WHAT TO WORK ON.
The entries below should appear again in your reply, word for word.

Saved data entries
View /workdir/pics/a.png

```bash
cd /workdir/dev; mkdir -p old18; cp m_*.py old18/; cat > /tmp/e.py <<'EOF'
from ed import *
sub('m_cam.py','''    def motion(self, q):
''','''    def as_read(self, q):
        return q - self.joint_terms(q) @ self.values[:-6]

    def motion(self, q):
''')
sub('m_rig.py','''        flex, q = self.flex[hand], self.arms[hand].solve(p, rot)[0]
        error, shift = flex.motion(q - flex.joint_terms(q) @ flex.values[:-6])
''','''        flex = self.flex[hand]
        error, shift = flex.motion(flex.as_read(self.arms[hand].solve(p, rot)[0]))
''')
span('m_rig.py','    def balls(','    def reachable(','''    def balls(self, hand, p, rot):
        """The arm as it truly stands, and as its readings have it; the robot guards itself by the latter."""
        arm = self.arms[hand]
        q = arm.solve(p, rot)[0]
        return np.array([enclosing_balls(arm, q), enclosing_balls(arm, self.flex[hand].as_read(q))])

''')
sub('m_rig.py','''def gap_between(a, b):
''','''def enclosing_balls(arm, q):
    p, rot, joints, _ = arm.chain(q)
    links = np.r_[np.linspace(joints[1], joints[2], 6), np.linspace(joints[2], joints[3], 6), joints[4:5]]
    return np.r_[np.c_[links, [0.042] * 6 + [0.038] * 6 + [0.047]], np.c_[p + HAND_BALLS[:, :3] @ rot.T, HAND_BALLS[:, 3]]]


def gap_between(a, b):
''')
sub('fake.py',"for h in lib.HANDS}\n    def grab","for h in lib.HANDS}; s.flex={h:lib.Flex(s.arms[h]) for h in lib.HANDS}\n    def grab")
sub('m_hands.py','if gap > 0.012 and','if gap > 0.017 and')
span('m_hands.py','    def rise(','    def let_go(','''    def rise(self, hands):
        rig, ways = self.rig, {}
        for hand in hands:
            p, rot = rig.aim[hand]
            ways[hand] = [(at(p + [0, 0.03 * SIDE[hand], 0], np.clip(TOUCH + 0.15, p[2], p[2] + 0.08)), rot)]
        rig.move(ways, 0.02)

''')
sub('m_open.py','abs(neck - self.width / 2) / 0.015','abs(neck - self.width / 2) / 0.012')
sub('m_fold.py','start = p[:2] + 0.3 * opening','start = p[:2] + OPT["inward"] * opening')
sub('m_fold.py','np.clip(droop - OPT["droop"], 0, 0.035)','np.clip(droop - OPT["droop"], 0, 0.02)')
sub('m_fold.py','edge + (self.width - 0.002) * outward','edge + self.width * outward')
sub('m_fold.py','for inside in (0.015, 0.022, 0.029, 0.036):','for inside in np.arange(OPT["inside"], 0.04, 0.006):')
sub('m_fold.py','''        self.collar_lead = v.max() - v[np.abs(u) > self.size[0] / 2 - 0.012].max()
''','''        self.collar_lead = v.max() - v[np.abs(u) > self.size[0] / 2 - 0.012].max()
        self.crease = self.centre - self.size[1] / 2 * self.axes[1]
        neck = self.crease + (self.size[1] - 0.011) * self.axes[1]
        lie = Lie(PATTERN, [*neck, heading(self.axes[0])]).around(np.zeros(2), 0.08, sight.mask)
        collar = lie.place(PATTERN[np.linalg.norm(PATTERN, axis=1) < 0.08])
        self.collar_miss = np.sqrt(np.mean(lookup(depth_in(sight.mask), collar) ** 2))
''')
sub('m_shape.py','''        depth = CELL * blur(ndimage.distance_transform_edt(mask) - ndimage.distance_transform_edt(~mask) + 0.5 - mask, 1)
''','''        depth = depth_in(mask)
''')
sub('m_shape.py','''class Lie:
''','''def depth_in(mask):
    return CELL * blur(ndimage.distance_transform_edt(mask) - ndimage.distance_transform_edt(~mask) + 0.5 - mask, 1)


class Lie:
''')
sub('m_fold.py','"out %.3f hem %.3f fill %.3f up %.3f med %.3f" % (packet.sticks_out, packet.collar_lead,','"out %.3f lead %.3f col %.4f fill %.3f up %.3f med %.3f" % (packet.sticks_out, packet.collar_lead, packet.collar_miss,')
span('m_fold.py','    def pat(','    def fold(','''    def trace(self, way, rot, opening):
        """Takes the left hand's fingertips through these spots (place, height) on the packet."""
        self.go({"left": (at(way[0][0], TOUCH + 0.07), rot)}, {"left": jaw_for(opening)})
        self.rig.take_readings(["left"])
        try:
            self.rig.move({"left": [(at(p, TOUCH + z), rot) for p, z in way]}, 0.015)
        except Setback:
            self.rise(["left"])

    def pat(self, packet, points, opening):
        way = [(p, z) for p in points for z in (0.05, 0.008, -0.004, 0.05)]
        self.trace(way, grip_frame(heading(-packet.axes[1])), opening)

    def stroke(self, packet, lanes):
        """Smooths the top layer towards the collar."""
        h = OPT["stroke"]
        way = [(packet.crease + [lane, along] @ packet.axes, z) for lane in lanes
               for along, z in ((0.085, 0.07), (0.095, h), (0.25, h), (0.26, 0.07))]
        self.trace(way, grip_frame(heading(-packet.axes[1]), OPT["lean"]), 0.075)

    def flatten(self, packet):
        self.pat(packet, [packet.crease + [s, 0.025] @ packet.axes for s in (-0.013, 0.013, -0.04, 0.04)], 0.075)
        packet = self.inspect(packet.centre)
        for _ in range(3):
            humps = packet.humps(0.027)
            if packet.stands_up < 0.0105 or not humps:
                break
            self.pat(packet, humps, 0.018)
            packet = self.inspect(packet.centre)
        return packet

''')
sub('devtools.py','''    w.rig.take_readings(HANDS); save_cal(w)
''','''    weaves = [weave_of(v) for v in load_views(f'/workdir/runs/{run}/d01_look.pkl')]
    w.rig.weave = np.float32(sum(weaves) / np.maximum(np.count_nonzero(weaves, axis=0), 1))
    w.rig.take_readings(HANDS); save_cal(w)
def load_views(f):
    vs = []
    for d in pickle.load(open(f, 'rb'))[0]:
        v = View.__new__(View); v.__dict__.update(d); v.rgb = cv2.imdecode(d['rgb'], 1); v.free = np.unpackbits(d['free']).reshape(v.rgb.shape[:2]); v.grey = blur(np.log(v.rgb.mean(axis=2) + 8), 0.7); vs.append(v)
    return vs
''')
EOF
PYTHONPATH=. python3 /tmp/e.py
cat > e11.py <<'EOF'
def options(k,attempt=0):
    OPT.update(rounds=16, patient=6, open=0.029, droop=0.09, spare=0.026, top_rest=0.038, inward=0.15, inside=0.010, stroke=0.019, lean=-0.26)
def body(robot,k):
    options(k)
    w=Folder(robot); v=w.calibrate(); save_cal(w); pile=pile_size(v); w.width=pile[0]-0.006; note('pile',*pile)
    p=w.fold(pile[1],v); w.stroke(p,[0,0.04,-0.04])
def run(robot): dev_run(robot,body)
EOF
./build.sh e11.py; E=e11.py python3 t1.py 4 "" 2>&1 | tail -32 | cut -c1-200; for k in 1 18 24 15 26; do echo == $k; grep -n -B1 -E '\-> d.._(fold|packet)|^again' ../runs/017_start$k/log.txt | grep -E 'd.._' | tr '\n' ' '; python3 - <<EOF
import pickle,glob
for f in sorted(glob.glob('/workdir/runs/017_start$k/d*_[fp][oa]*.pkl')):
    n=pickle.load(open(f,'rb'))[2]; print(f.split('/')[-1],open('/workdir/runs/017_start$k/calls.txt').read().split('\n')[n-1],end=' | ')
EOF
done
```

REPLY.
View /workdir/pics/a.png

```bash
cd /workdir/dev; mkdir -p old18; cp m_*.py old18/; cat > /tmp/e.py <<'EOF'
from ed import *
sub('m_cam.py','''    def motion(self, q):
''','''    def as_read(self, q):
        return q - self.joint_terms(q) @ self.values[:-6]

    def motion(self, q):
''')
sub('m_rig.py','''        flex, q = self.flex[hand], self.arms[hand].solve(p, rot)[0]
        error, shift = flex.motion(q - flex.joint_terms(q) @ flex.values[:-6])
''','''        flex = self.flex[hand]
        error, shift = flex.motion(flex.as_read(self.arms[hand].solve(p, rot)[0]))
''')
span('m_rig.py','    def balls(','    def reachable(','''    def balls(self, hand, p, rot):
        """The arm as it truly stands, and as its readings have it; the robot guards itself by the latter."""
        arm = self.arms[hand]
        q = arm.solve(p, rot)[0]
        return np.array([enclosing_balls(arm, q), enclosing_balls(arm, self.flex[hand].as_read(q))])

''')
sub('m_rig.py','''def gap_between(a, b):
''','''def enclosing_balls(arm, q):
    p, rot, joints, _ = arm.chain(q)
    links = np.r_[np.linspace(joints[1], joints[2], 6), np.linspace(joints[2], joints[3], 6), joints[4:5]]
    return np.r_[np.c_[links, [0.042] * 6 + [0.038] * 6 + [0.047]], np.c_[p + HAND_BALLS[:, :3] @ rot.T, HAND_BALLS[:, 3]]]


def gap_between(a, b):
''')
sub('fake.py',"for h in lib.HANDS}\n    def grab","for h in lib.HANDS}; s.flex={h:lib.Flex(s.arms[h]) for h in lib.HANDS}\n    def grab")
sub('m_hands.py','if gap > 0.012 and','if gap > 0.017 and')
span('m_hands.py','    def rise(','    def let_go(','''    def rise(self, hands):
        rig, ways = self.rig, {}
        for hand in hands:
            p, rot = rig.aim[hand]
            ways[hand] = [(at(p + [0, 0.03 * SIDE[hand], 0], np.clip(TOUCH + 0.15, p[2], p[2] + 0.08)), rot)]
        rig.move(ways, 0.02)

''')
sub('m_open.py','abs(neck - self.width / 2) / 0.015','abs(neck - self.width / 2) / 0.012')
sub('m_fold.py','start = p[:2] + 0.3 * opening','start = p[:2] + OPT["inward"] * opening')
sub('m_fold.py','np.clip(droop - OPT["droop"], 0, 0.035)','np.clip(droop - OPT["droop"], 0, 0.02)')
sub('m_fold.py','edge + (self.width - 0.002) * outward','edge + self.width * outward')
sub('m_fold.py','for inside in (0.015, 0.022, 0.029, 0.036):','for inside in np.arange(OPT["inside"], 0.04, 0.006):')
sub('m_fold.py','''        self.collar_lead = v.max() - v[np.abs(u) > self.size[0] / 2 - 0.012].max()
''','''        self.collar_lead = v.max() - v[np.abs(u) > self.size[0] / 2 - 0.012].max()
        self.crease = self.centre - self.size[1] / 2 * self.axes[1]
        neck = self.crease + (self.size[1] - 0.011) * self.axes[1]
        lie = Lie(PATTERN, [*neck, heading(self.axes[0])]).around(np.zeros(2), 0.08, sight.mask)
        collar = lie.place(PATTERN[np.linalg.norm(PATTERN, axis=1) < 0.08])
        self.collar_miss = np.sqrt(np.mean(lookup(depth_in(sight.mask), collar) ** 2))
''')
sub('m_shape.py','''        depth = CELL * blur(ndimage.distance_transform_edt(mask) - ndimage.distance_transform_edt(~mask) + 0.5 - mask, 1)
''','''        depth = depth_in(mask)
''')
sub('m_shape.py','''class Lie:
''','''def depth_in(mask):
    return CELL * blur(ndimage.distance_transform_edt(mask) - ndimage.distance_transform_edt(~mask) + 0.5 - mask, 1)


class Lie:
''')
sub('m_fold.py','"out %.3f hem %.3f fill %.3f up %.3f med %.3f" % (packet.sticks_out, packet.collar_lead,','"out %.3f lead %.3f col %.4f fill %.3f up %.3f med %.3f" % (packet.sticks_out, packet.collar_lead, packet.collar_miss,')
span('m_fold.py','    def pat(','    def fold(','''    def trace(self, way, rot, opening):
        """Takes the left hand's fingertips through these spots (place, height) on the packet."""
        self.go({"left": (at(way[0][0], TOUCH + 0.07), rot)}, {"left": jaw_for(opening)})
        self.rig.take_readings(["left"])
        try:
            self.rig.move({"left": [(at(p, TOUCH + z), rot) for p, z in way]}, 0.015)
        except Setback:
            self.rise(["left"])

    def pat(self, packet, points, opening):
        way = [(p, z) for p in points for z in (0.05, 0.008, -0.004, 0.05)]
        self.trace(way, grip_frame(heading(-packet.axes[1])), opening)

    def stroke(self, packet, lanes):
        """Smooths the top layer towards the collar."""
        h = OPT["stroke"]
        way = [(packet.crease + [lane, along] @ packet.axes, z) for lane in lanes
               for along, z in ((0.085, 0.07), (0.095, h), (0.25, h), (0.26, 0.07))]
        self.trace(way, grip_frame(heading(-packet.axes[1]), OPT["lean"]), 0.075)

    def flatten(self, packet):
        self.pat(packet, [packet.crease + [s, 0.025] @ packet.axes for s in (-0.013, 0.013, -0.04, 0.04)], 0.075)
        packet = self.inspect(packet.centre)
        for _ in range(3):
            humps = packet.humps(0.027)
            if packet.stands_up < 0.0105 or not humps:
                break
            self.pat(packet, humps, 0.018)
            packet = self.inspect(packet.centre)
        return packet

''')
sub('devtools.py','''    w.rig.take_readings(HANDS); save_cal(w)
''','''    weaves = [weave_of(v) for v in load_views(f'/workdir/runs/{run}/d01_look.pkl')]
    w.rig.weave = np.float32(sum(weaves) / np.maximum(np.count_nonzero(weaves, axis=0), 1))
    w.rig.take_readings(HANDS); save_cal(w)
def load_views(f):
    vs = []
    for d in pickle.load(open(f, 'rb'))[0]:
        v = View.__new__(View); v.__dict__.update(d); v.rgb = cv2.imdecode(d['rgb'], 1); v.free = np.unpackbits(d['free']).reshape(v.rgb.shape[:2]); v.grey = blur(np.log(v.rgb.mean(axis=2) + 8), 0.7); vs.append(v)
    return vs
''')
EOF
PYTHONPATH=. python3 /tmp/e.py
cat > e11.py <<'EOF'
def options(k,attempt=0):
    OPT.update(rounds=16, patient=6, open=0.029, droop=0.09, spare=0.026, top_rest=0.038, inward=0.15, inside=0.010, stroke=0.019, lean=-0.26)
def body(robot,k):
    options(k)
    w=Folder(robot); v=w.calibrate(); save_cal(w); pile=pile_size(v); w.width=pile[0]-0.006; note('pile',*pile)
    p=w.fold(pile[1],v); w.stroke(p,[0,0.04,-0.04])
def run(robot): dev_run(robot,body)
EOF
./build.sh e11.py; E=e11.py python3 t1.py 4 "" 2>&1 | tail -32 | cut -c1-200; for k in 1 18 24 15 26; do echo == $k; grep -n -B1 -E '\-> d.._(fold|packet)|^again' ../runs/017_start$k/log.txt | grep -E 'd.._' | tr '\n' ' '; python3 - <<EOF
import pickle,glob
for f in sorted(glob.glob('/workdir/runs/017_start$k/d*_[fp][oa]*.pkl')):
    n=pickle.load(open(f,'rb'))[2]; print(f.split('/')[-1],open('/workdir/runs/017_start$k/calls.txt').read().split('\n')[n-1],end=' | ')
EOF
done
```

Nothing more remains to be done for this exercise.